Utility of echocardiographic tissue synchronization imaging to redirect left ventricular epicardial lead placement for cardiac resynchronization therapy.
- Author:
Ye ZHANG
1
;
Zhi-An LI
;
Yi-Hua HE
;
Hai-Bo ZHANG
;
Xu MENG
Author Information
- Publication Type:Journal Article
- MeSH: Adult; Aged; Cardiac Resynchronization Therapy; methods; Echocardiography; methods; Female; Heart Failure; therapy; Humans; Male; Middle Aged; Treatment Outcome
- From: Chinese Medical Journal 2013;126(22):4222-4226
- CountryChina
- Language:English
-
Abstract:
BACKGROUNDCardiac resynchronization therapy (CRT) with biventricular pacing has demonstrated cardiac function improvement for treating congestive heart failure (HF). It has been documented that the placement of the left ventricular lead at the longest contraction delay segment has the optimal CRT benefit. This study described follow-up to surgical techniques for CRT as a viable alternative for patients with heart failure.

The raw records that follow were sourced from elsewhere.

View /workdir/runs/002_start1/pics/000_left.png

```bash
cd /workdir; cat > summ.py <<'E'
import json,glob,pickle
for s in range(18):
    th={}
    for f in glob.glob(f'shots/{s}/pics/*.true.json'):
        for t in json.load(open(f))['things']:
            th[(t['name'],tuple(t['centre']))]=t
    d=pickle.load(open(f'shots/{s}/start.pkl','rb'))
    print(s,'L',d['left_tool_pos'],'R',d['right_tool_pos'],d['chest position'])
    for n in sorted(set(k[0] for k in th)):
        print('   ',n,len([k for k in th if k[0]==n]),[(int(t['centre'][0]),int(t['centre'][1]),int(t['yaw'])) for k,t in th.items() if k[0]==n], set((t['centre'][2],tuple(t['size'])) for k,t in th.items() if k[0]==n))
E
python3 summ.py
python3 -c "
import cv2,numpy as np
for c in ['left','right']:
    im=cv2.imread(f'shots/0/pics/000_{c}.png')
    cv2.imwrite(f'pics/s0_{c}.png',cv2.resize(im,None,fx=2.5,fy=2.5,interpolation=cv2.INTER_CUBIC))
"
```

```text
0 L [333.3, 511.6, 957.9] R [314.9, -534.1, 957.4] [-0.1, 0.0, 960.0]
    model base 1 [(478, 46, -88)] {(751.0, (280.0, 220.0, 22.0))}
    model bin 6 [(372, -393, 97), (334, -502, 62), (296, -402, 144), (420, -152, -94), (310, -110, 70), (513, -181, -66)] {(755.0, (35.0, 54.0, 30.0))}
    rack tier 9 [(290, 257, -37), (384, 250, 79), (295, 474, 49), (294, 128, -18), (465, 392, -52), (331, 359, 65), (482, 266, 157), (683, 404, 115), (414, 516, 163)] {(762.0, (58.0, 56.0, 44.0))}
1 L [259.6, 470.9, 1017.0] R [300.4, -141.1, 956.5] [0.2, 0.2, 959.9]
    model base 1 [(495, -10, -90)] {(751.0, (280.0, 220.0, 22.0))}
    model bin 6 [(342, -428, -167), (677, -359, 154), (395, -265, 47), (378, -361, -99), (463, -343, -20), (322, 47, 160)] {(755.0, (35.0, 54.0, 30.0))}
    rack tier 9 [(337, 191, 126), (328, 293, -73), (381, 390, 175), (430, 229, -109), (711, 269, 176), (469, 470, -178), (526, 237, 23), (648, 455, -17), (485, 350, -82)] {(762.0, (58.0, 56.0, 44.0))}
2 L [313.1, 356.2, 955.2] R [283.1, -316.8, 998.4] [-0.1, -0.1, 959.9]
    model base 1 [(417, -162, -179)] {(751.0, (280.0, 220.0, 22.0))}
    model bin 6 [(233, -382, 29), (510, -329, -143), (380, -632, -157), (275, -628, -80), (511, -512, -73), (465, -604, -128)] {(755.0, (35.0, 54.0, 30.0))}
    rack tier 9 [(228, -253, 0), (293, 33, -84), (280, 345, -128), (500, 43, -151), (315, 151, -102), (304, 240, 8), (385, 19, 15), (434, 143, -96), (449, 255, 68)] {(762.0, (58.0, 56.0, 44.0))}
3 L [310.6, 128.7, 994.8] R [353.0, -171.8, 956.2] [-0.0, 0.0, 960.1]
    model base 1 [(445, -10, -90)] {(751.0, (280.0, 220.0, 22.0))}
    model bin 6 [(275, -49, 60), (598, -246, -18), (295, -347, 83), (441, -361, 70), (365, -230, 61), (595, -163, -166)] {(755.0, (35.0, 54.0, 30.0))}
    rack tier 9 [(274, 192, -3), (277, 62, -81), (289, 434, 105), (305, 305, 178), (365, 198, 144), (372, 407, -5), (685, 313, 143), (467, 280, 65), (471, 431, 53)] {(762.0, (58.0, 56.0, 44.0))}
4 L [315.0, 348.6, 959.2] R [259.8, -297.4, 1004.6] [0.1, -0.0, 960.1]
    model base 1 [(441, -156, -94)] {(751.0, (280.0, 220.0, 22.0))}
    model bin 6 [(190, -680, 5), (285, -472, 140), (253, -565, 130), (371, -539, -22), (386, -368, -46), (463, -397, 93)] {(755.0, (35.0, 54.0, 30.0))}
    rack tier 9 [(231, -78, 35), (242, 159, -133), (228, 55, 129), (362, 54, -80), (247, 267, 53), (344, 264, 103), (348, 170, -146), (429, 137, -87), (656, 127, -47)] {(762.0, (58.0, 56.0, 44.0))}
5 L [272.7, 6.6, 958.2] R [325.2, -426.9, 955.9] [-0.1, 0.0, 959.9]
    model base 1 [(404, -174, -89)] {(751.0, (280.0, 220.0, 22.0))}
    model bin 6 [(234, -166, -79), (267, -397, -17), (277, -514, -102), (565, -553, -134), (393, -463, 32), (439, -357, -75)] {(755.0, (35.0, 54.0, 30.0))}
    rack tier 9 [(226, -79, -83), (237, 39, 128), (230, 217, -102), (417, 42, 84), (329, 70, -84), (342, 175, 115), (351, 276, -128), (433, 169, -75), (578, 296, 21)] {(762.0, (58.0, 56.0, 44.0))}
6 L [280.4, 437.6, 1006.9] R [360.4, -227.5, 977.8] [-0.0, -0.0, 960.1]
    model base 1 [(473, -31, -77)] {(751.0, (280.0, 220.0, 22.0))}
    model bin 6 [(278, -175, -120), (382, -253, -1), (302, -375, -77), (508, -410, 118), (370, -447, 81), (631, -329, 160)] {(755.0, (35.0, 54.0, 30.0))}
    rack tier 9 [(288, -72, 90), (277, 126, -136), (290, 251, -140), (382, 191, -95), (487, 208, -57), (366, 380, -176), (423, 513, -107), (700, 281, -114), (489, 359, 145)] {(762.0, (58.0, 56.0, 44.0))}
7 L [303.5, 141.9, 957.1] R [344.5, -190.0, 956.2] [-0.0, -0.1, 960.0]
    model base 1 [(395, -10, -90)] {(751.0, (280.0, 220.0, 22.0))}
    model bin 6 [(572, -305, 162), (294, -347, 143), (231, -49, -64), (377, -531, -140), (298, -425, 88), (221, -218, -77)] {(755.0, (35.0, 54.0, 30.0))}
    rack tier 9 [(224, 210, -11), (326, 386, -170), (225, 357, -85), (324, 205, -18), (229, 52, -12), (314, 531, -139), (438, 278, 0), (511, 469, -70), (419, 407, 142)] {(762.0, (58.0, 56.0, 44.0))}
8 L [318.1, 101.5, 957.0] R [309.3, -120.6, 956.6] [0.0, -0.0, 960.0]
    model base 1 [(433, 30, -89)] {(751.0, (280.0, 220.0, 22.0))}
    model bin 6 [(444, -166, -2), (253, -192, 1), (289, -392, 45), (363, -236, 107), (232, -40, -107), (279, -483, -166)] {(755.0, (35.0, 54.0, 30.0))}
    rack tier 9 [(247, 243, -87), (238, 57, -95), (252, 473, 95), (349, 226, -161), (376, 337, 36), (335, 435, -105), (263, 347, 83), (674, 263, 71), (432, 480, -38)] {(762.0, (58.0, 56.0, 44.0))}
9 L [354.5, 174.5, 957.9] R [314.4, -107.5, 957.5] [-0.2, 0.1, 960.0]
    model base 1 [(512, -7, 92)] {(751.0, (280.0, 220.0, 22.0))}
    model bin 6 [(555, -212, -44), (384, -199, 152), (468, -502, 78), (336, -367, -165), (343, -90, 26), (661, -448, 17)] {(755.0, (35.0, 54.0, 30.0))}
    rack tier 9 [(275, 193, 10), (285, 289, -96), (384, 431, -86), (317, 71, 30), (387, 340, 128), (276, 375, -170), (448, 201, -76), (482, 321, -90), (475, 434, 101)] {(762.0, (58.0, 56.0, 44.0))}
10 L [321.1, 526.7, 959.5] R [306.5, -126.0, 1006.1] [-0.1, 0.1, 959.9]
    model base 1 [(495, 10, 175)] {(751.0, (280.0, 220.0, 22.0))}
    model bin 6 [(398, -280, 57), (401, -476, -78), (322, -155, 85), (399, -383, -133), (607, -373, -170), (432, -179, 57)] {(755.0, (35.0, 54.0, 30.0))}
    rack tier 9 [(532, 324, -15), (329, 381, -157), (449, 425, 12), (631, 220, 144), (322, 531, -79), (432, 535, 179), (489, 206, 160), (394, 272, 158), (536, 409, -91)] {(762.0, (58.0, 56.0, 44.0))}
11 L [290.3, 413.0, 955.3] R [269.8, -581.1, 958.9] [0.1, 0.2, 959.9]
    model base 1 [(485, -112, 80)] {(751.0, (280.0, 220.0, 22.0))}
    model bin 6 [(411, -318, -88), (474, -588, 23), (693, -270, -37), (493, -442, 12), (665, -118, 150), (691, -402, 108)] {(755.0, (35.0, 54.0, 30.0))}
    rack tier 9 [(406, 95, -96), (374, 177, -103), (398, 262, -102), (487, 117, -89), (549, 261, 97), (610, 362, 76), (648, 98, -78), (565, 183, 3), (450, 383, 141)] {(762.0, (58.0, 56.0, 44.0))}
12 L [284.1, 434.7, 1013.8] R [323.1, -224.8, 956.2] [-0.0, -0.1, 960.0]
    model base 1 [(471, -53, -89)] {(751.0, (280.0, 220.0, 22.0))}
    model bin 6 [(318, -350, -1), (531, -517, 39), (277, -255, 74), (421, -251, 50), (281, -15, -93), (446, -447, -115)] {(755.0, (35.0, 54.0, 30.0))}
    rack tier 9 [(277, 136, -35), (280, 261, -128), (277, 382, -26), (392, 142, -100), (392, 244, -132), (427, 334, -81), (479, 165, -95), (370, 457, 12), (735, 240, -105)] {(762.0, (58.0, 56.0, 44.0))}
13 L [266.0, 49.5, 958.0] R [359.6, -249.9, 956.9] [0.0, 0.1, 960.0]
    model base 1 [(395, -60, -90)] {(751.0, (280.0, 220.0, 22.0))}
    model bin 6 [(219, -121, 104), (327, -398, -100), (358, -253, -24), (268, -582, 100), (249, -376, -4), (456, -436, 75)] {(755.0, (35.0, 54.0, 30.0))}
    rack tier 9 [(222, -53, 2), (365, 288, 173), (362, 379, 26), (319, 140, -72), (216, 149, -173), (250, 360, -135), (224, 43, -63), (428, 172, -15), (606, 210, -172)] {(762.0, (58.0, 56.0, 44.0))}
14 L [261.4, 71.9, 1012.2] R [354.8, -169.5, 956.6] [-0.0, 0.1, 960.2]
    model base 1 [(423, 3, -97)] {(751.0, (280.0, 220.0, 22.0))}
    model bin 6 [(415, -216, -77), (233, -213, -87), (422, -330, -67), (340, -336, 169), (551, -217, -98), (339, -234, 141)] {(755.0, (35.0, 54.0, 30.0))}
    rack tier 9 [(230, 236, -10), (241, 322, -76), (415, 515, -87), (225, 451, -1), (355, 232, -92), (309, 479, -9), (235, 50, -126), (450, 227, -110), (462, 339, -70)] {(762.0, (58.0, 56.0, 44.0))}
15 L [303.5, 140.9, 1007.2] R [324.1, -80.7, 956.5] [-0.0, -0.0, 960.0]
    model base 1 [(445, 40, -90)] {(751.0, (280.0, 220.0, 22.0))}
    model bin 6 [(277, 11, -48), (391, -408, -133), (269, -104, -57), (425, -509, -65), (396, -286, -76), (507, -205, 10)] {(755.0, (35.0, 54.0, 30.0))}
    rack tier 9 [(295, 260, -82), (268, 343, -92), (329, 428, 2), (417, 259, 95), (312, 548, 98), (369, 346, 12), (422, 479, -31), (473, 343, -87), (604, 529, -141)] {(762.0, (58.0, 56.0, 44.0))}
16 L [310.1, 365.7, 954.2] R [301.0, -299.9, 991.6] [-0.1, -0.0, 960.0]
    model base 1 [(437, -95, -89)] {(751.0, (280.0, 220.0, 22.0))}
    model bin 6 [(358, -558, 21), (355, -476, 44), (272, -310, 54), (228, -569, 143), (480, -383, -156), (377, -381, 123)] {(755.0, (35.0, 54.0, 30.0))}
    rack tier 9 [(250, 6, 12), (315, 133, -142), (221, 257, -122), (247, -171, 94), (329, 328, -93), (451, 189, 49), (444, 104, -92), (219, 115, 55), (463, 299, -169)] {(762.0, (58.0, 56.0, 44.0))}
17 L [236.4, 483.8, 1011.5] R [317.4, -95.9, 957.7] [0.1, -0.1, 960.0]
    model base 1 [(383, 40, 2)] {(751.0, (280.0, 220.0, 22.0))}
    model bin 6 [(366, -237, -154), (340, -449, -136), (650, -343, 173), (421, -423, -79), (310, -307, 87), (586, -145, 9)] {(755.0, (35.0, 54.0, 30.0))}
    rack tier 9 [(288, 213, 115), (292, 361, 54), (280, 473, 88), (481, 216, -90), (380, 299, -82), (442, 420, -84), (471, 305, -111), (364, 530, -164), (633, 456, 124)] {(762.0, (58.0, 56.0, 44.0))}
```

METHODSBetween April 2007 and June 2012, a total of 14 consecutive heart failure patients with New York Heart Association (NYHA) Class III-IV underwent left ventricular epicardial lead placements via surgical approach. There were eight males and six females, aged 36 to 79 years ((59.6 ± 9.2) years). The mean left ventricular ejection fraction (LVEF) was (33.6 ± 7.4)%. All patients were treated with left ventricular systolic dyssynchrony and underwent left ventricular epicardial lead placements via a surgical approach. Tissue Doppler imaging (TDI) and intraoperative transesophageal echocardiography were used to assess changes in left heart function and dyssynchronic parameters. Also, echo was used to select the best site for left ventricular epicardial lead placement.
RESULTSLeft ventricular epicardial leads were successfully implanted in the posterior or lateral epicardial wall without serious complications in all patients. All patients had reduction in NYHA score from III-IV preoperatively to II-III postoperatively. The left ventricular end-diastolic diameter (LVEDD) decreased from (67.9 ± 12.7) mm to (61.2 ± 7.1) mm (P < 0.05), and LVEF increased from (33.6 ± 7.4)% to (42.2 ± 8.8)% (P < 0.05). Left ventricular intraventricular dyssynchrony index decreased from (148.4 ± 31.6) ms to (57.3 ± 23.8) ms (P < 0.05).
CONCLUSIONSMinimally invasive surgical placement of the left ventricular epicardial lead is feasible, safe, and efficient. TDI can guide the epicardial lead placement to the ideal target location.